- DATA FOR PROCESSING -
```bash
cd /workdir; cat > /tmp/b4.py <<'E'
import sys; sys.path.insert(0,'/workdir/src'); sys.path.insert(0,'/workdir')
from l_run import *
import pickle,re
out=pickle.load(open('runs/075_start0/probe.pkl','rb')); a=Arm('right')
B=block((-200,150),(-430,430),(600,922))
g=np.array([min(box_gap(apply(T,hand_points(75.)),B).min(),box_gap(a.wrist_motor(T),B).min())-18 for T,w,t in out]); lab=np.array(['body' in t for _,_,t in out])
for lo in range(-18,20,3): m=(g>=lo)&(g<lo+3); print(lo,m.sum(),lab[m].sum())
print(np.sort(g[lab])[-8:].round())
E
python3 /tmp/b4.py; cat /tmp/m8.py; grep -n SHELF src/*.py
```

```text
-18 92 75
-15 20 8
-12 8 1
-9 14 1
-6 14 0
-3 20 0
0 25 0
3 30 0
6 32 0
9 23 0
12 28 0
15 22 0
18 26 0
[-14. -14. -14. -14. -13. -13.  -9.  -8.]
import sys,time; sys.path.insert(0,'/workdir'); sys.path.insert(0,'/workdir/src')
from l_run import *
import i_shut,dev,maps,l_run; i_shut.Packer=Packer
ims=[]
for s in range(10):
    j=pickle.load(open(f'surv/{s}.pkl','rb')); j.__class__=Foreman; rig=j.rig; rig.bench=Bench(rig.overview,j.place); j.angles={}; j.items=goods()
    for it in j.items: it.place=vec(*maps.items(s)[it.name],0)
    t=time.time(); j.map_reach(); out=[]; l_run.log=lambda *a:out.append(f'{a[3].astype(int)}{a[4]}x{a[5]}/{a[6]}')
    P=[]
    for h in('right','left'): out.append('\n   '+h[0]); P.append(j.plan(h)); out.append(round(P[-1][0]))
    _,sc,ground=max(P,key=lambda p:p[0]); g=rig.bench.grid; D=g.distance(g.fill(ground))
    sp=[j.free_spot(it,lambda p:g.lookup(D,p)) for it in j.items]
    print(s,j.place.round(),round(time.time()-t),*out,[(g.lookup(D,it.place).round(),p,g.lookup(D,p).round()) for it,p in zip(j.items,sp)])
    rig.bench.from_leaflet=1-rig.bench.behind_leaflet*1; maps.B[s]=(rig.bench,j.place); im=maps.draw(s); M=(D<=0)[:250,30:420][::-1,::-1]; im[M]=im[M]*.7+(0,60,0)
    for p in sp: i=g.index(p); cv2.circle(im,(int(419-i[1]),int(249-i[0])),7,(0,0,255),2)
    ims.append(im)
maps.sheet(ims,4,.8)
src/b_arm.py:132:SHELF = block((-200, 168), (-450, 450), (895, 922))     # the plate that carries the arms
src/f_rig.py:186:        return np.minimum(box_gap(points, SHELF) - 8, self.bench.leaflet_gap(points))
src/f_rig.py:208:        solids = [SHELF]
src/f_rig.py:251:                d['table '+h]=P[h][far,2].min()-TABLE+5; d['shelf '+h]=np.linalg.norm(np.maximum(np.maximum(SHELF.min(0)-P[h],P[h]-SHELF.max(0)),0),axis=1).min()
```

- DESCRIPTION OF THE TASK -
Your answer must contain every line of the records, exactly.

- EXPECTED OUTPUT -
```bash
cd /workdir; cat > /tmp/b4.py <<'E'
import sys; sys.path.insert(0,'/workdir/src'); sys.path.insert(0,'/workdir')
from l_run import *
import pickle,re
out=pickle.load(open('runs/075_start0/probe.pkl','rb')); a=Arm('right')
B=block((-200,150),(-430,430),(600,922))
g=np.array([min(box_gap(apply(T,hand_points(75.)),B).min(),box_gap(a.wrist_motor(T),B).min())-18 for T,w,t in out]); lab=np.array(['body' in t for _,_,t in out])
for lo in range(-18,20,3): m=(g>=lo)&(g<lo+3); print(lo,m.sum(),lab[m].sum())
print(np.sort(g[lab])[-8:].round())
E
python3 /tmp/b4.py; cat /tmp/m8.py; grep -n SHELF src/*.py
```

```text
-18 92 75
-15 20 8
-12 8 1
-9 14 1
-6 14 0
-3 20 0
0 25 0
3 30 0
6 32 0
9 23 0
12 28 0
15 22 0
18 26 0
[-14. -14. -14. -14. -13. -13.  -9.  -8.]
import sys,time; sys.path.insert(0,'/workdir'); sys.path.insert(0,'/workdir/src')
from l_run import *
import i_shut,dev,maps,l_run; i_shut.Packer=Packer
ims=[]
for s in range(10):
    j=pickle.load(open(f'surv/{s}.pkl','rb')); j.__class__=Foreman; rig=j.rig; rig.bench=Bench(rig.overview,j.place); j.angles={}; j.items=goods()
    for it in j.items: it.place=vec(*maps.items(s)[it.name],0)
    t=time.time(); j.map_reach(); out=[]; l_run.log=lambda *a:out.append(f'{a[3].astype(int)}{a[4]}x{a[5]}/{a[6]}')
    P=[]
    for h in('right','left'): out.append('\n   '+h[0]); P.append(j.plan(h)); out.append(round(P[-1][0]))
    _,sc,ground=max(P,key=lambda p:p[0]); g=rig.bench.grid; D=g.distance(g.fill(ground))
    sp=[j.free_spot(it,lambda p:g.lookup(D,p)) for it in j.items]
    print(s,j.place.round(),round(time.time()-t),*out,[(g.lookup(D,it.place).round(),p,g.lookup(D,p).round()) for it,p in zip(j.items,sp)])
    rig.bench.from_leaflet=1-rig.bench.behind_leaflet*1; maps.B[s]=(rig.bench,j.place); im=maps.draw(s); M=(D<=0)[:250,30:420][::-1,::-1]; im[M]=im[M]*.7+(0,60,0)
    for p in sp: i=g.index(p); cv2.circle(im,(int(419-i[1]),int(249-i[0])),7,(0,0,255),2)
    ims.append(im)
maps.sheet(ims,4,.8)
src/b_arm.py:132:SHELF = block((-200, 168), (-450, 450), (895, 922))     # the plate that carries the arms
src/f_rig.py:186:        return np.minimum(box_gap(points, SHELF) - 8, self.bench.leaflet_gap(points))
src/f_rig.py:208:        solids = [SHELF]
src/f_rig.py:251:                d['table '+h]=P[h][far,2].min()-TABLE+5; d['shelf '+h]=np.linalg.norm(np.maximum(np.maximum(SHELF.min(0)-P[h],P[h]-SHELF.max(0)),0),axis=1).min()
```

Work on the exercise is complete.